Put time into learning what you need to finish this project and it will improve your skills a lot. Rushing through it to the next thing will just be a missed opportunity.


#11

A lot of google image searches of hairless and stuffed dogs later… (and a lot of mesh cage editing, and sculpting)




To quote Samwise, “I think i’m getting the hang of this!”

How am I doing?


#12

You’re defiantly starting to see the structure and your sculpting is getting much better. You have some nice subtle things happening now.

But I think it’s taking on more of a domestic dog appearance. For the length of the body the legs are too short. Wolves are long legged. Just how long depends to the type of wolf, but overall they should be longer then you have them now. The spine should travel up towards the hip. Shoulder blade is longer. Thinner neck. More bone in the lower jaw. From the front: the shoulders slant outward. Chest is higher. Top down; shoulder needs to be farther back. Narrower at waist. Angel in sharper from point of hip to tail bone.
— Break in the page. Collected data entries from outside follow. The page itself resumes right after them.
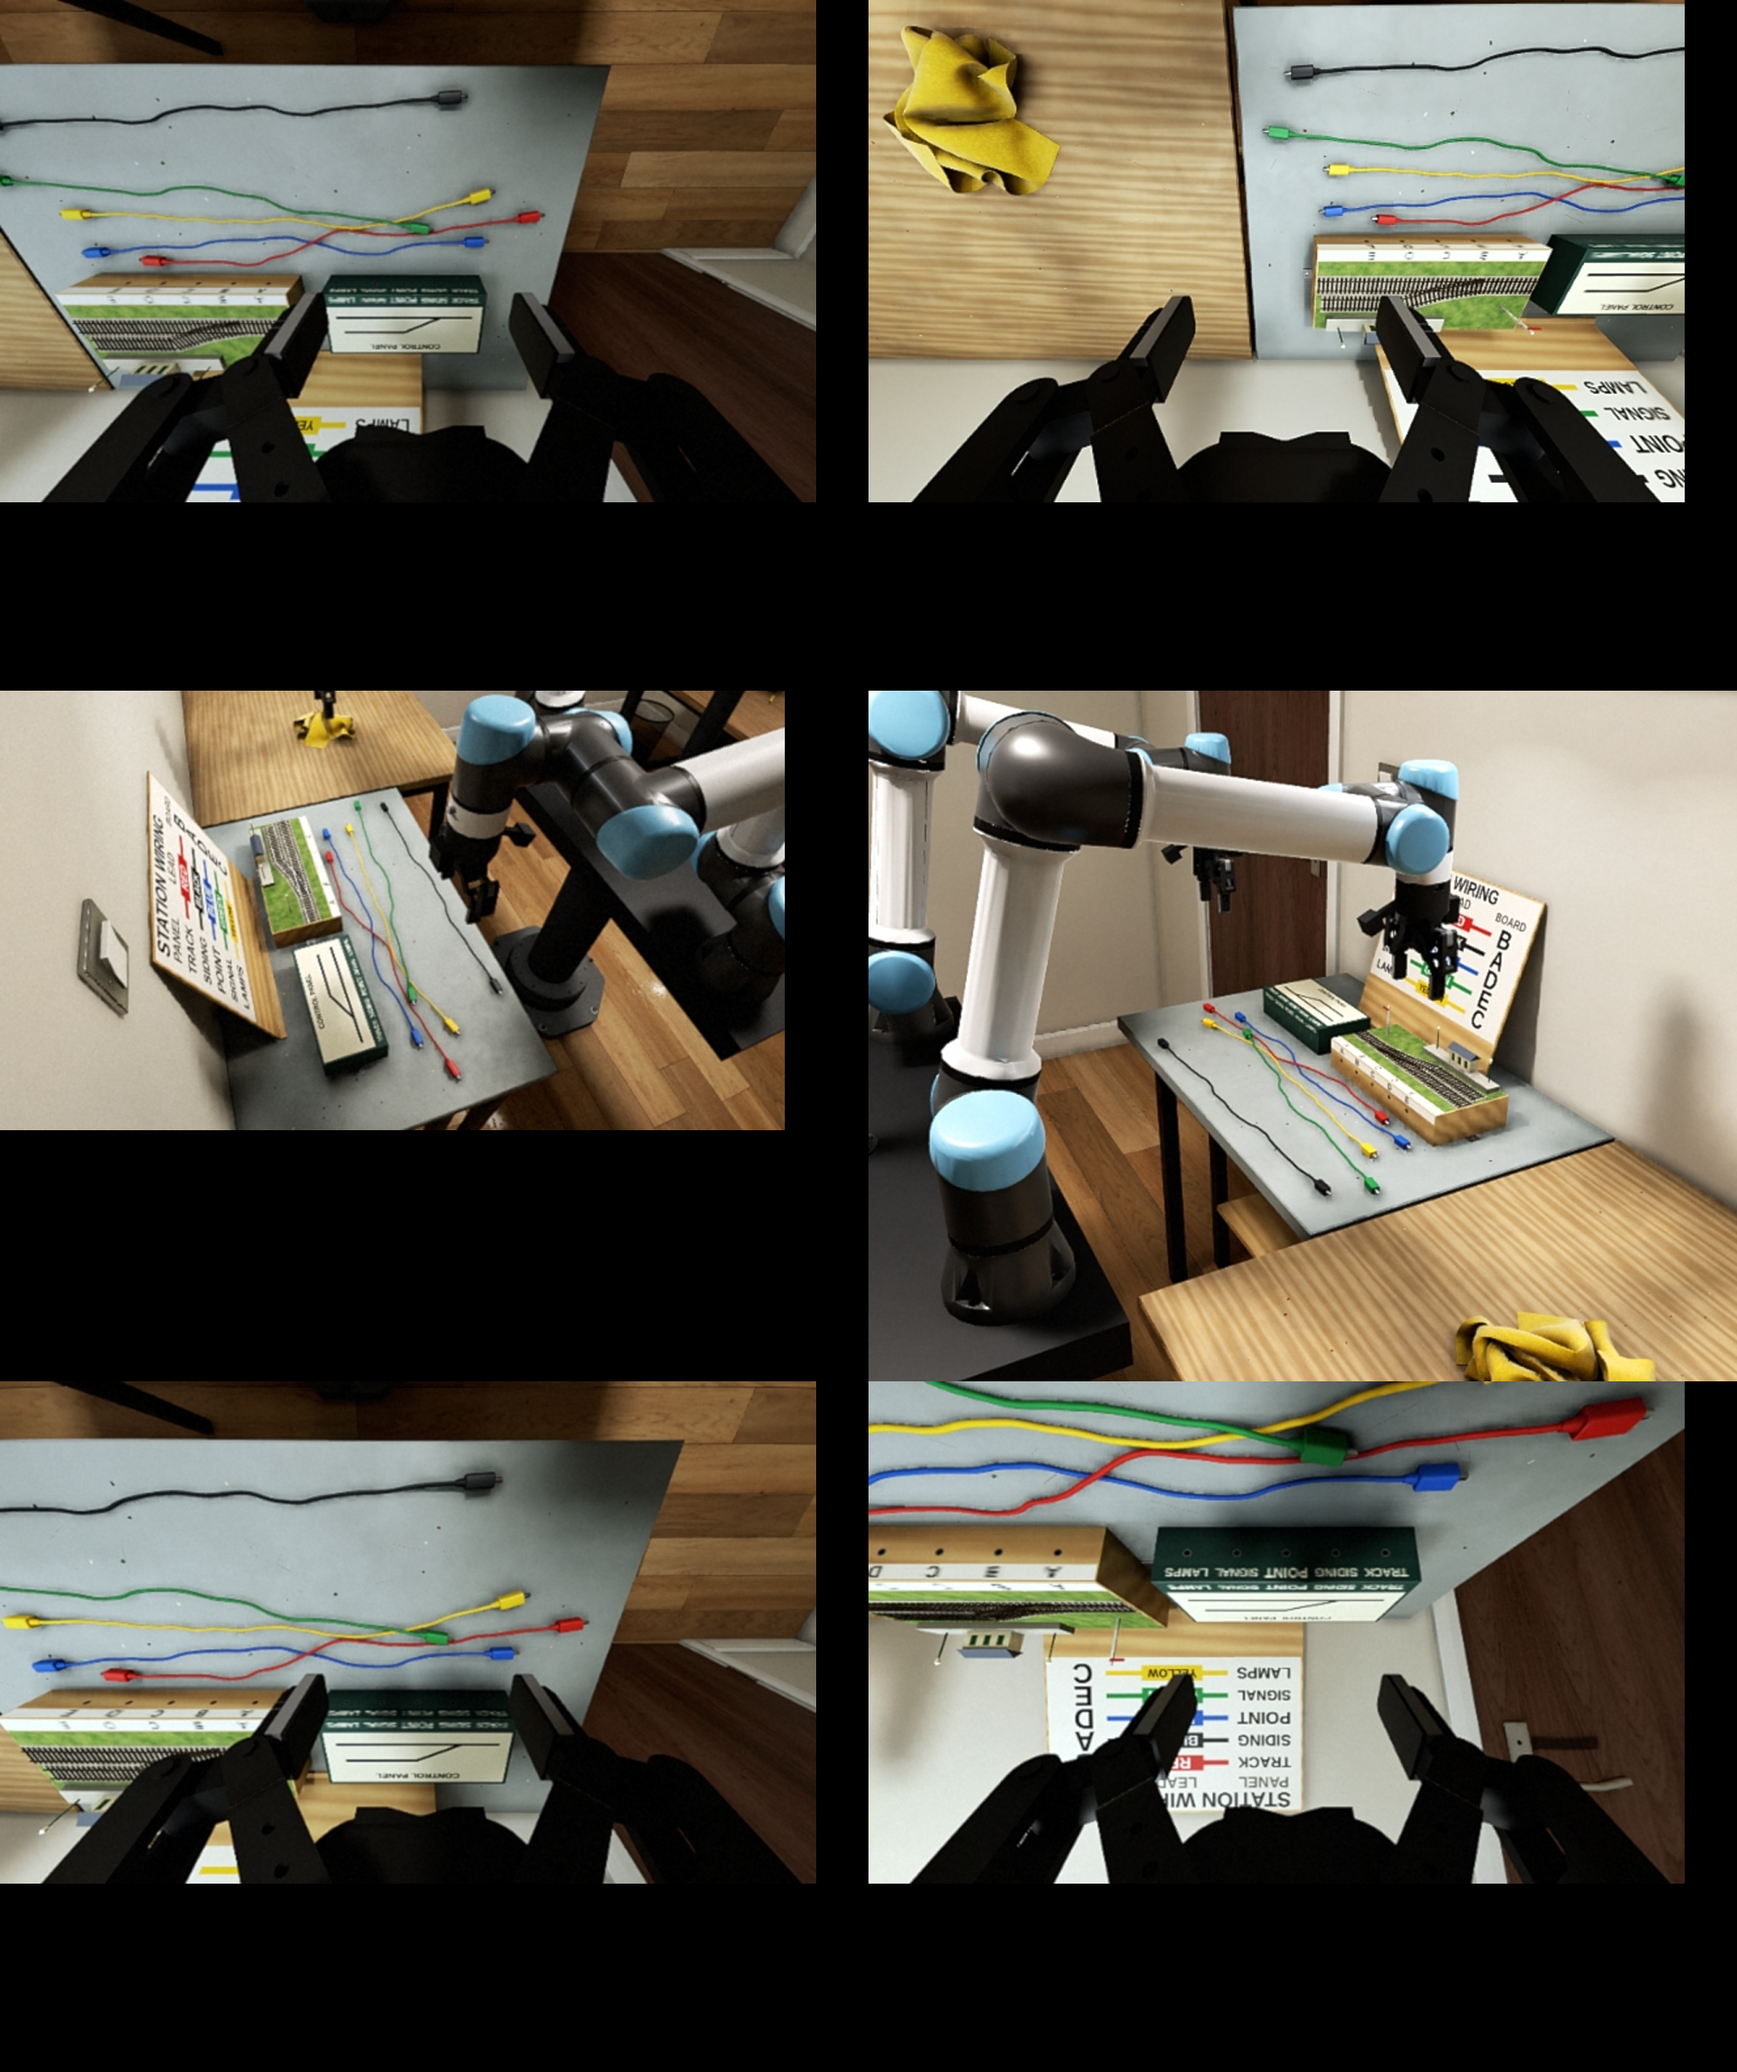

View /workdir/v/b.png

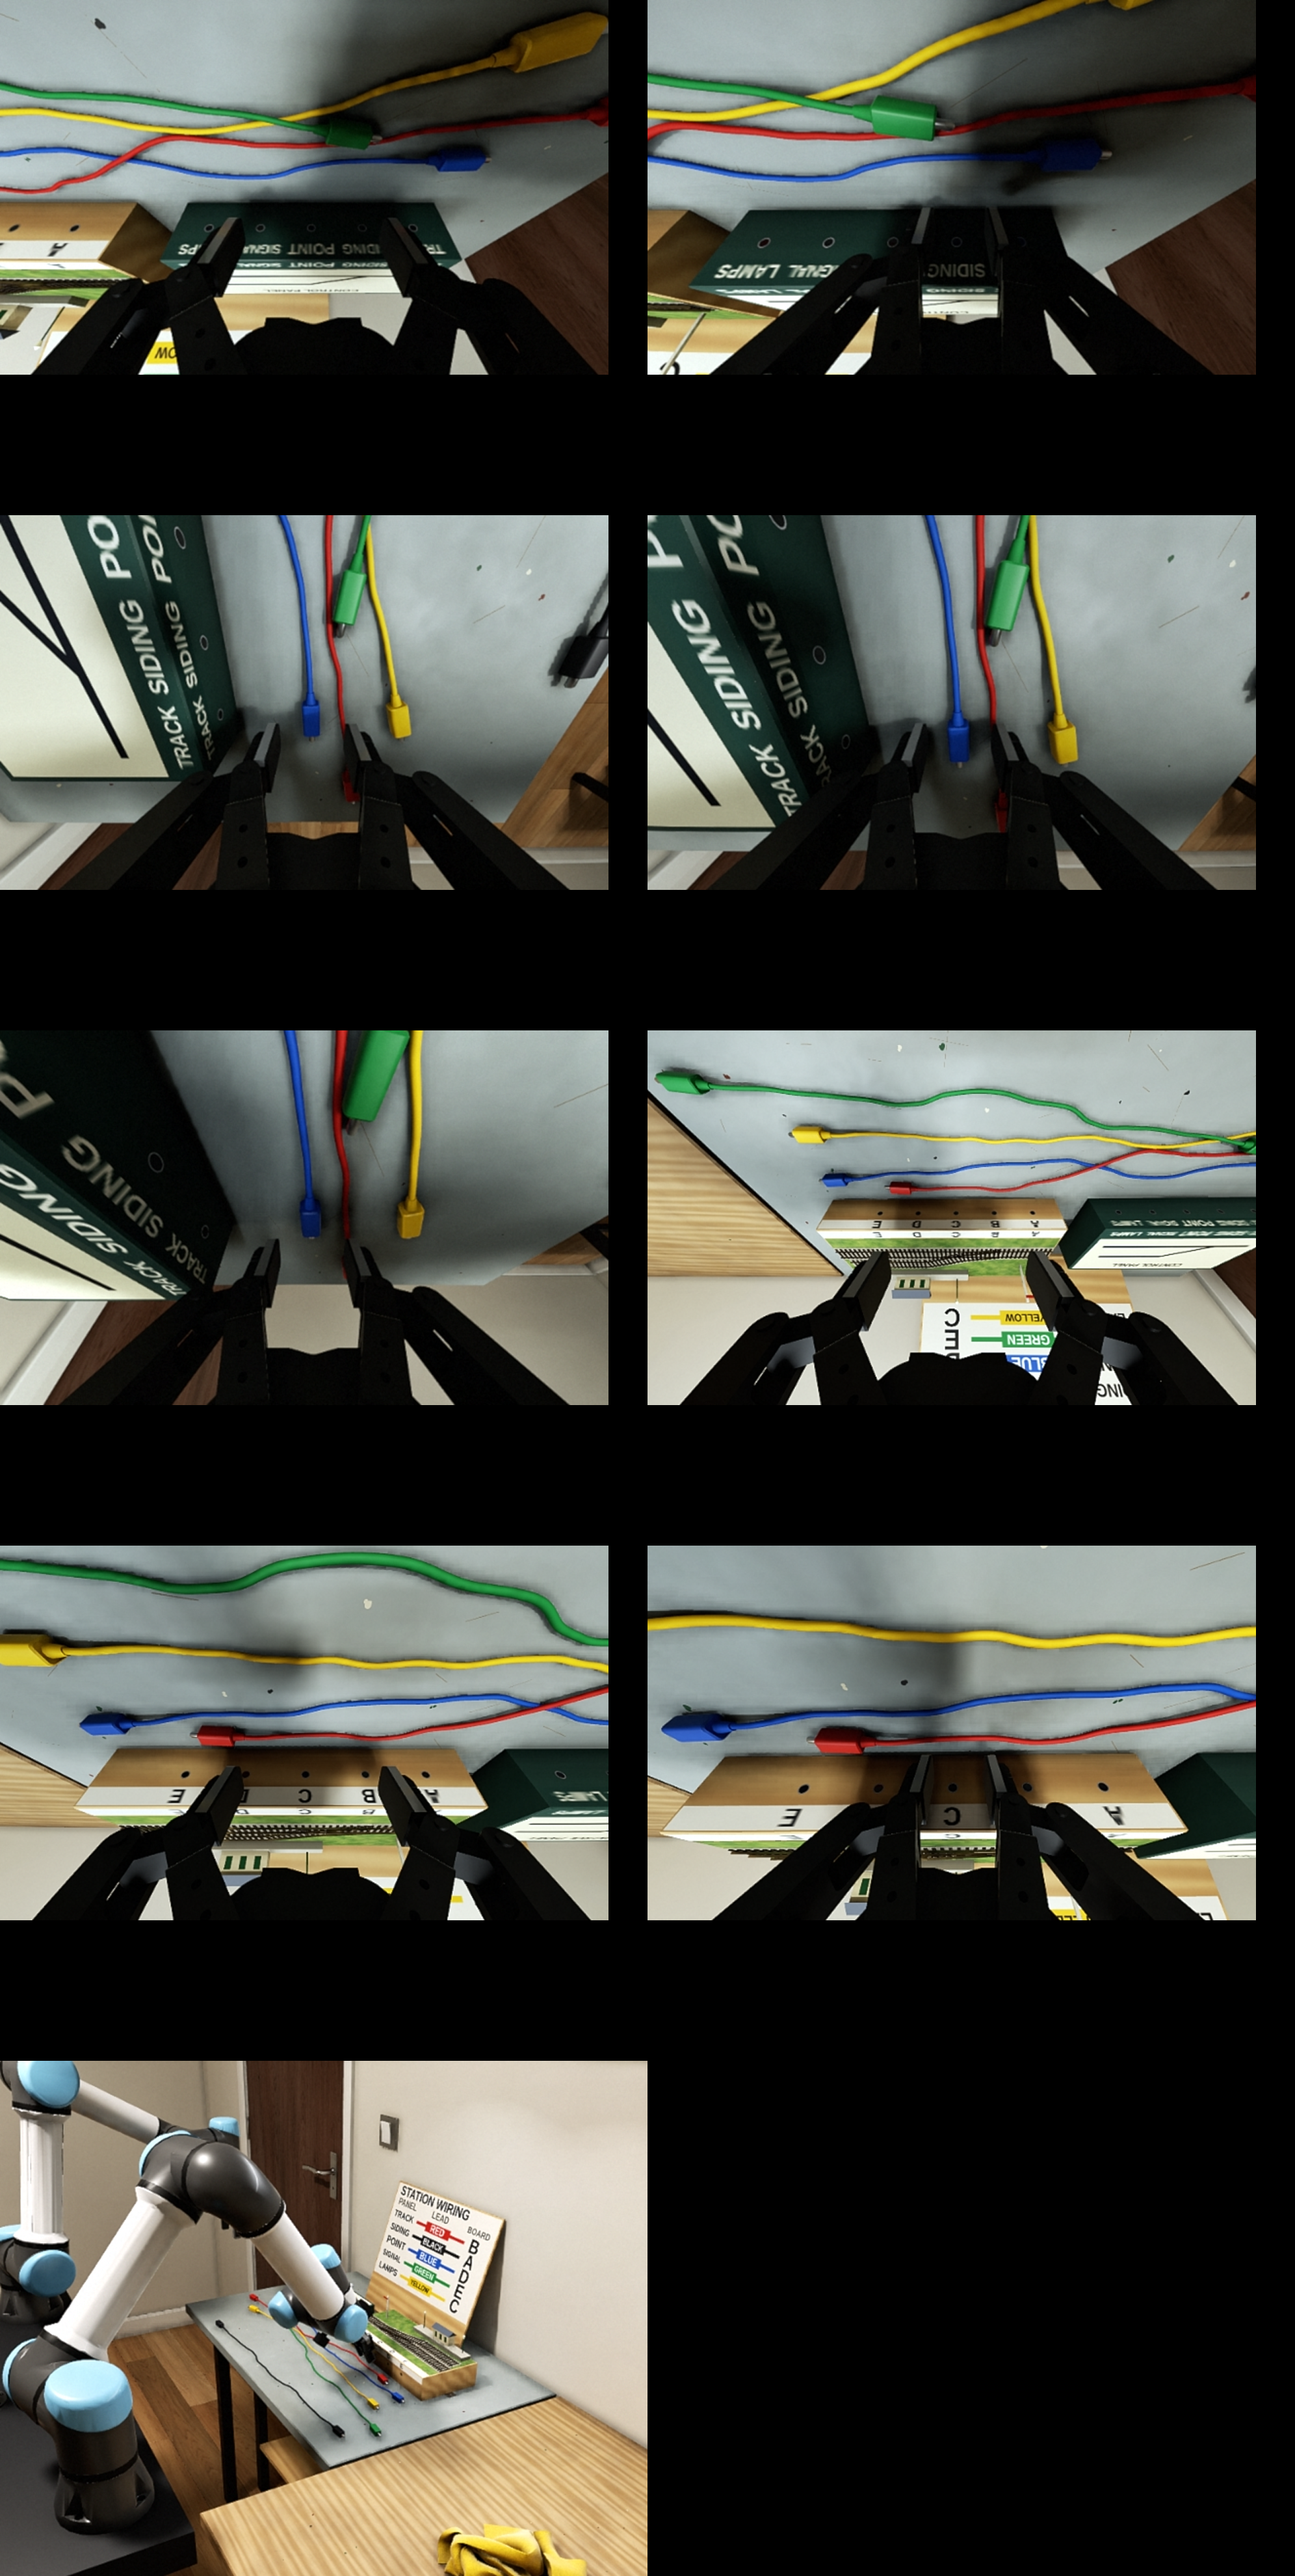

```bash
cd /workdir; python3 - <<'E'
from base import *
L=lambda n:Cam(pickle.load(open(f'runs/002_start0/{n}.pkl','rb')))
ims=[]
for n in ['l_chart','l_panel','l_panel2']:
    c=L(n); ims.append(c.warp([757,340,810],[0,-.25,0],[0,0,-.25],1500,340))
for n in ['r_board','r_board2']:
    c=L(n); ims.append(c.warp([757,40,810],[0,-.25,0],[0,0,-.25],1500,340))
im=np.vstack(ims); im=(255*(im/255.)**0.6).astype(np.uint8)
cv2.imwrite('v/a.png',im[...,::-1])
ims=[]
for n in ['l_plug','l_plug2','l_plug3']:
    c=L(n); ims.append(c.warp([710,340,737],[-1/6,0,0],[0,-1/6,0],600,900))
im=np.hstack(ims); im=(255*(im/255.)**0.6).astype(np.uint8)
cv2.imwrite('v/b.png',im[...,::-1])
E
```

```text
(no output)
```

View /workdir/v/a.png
This is what I’m seeing when I compare your sculpt to reference pictures.


#13

Ok, I think I can work with that. You’ve been a huge help to me, thank you!


#14

Because wolf are ancester of the dog. you can use the dog anatomy ref for the body:


#15

OK, increased the tweaked the head, legs, and shoulders as suggested. And added fur:

Still not 100% happy with the clumps and length on the fur, might still mess with that a little bit.


#16

You really try to scukpt a realistic wolf?? because you jump on the fur without correcting your modeling. Stop jumping and come back to the blocking… at less the head


#17

To be honest, it wasn’t until I compared the rendered w/fur version to the reference photo that I could even see what was wrong with the head. Without the context of the fur, the proportions are very hard to compare to any reference photos. So I guess I’m going to be making some more changes the slow way (but the only way…)

Also, it seems wolves have a much different head shape than the dog in that anatomy drawing? The forehead seems much taller and more rounded: http://www.jon-atkinson.com/Large%20Images%201/Grey%20Wolf%203.jpg


#18

More tweaking:


#19

Normal dog skull are like wolf skull. So you can base your basic shaoe head on any dog skull side view… The main problem for you is the nose the jaw and the eyes position


#20

OK, lots more face work. Calling it a night (and thus a weekend) at this point. I think I finally managed to get the eye height and spacing right, although I might need to sink them into the skull a little more. Snout/nose/jaw still need a little tweaking too. (and it needs textures and a rig still…and an environment…)

Front view:

Quarter view:

Scote and tibbi, thank you for beating me into refining this so far. I would’ve had a much crappier result and learned a hell of lot less about anatomy and character modeling than I have so far.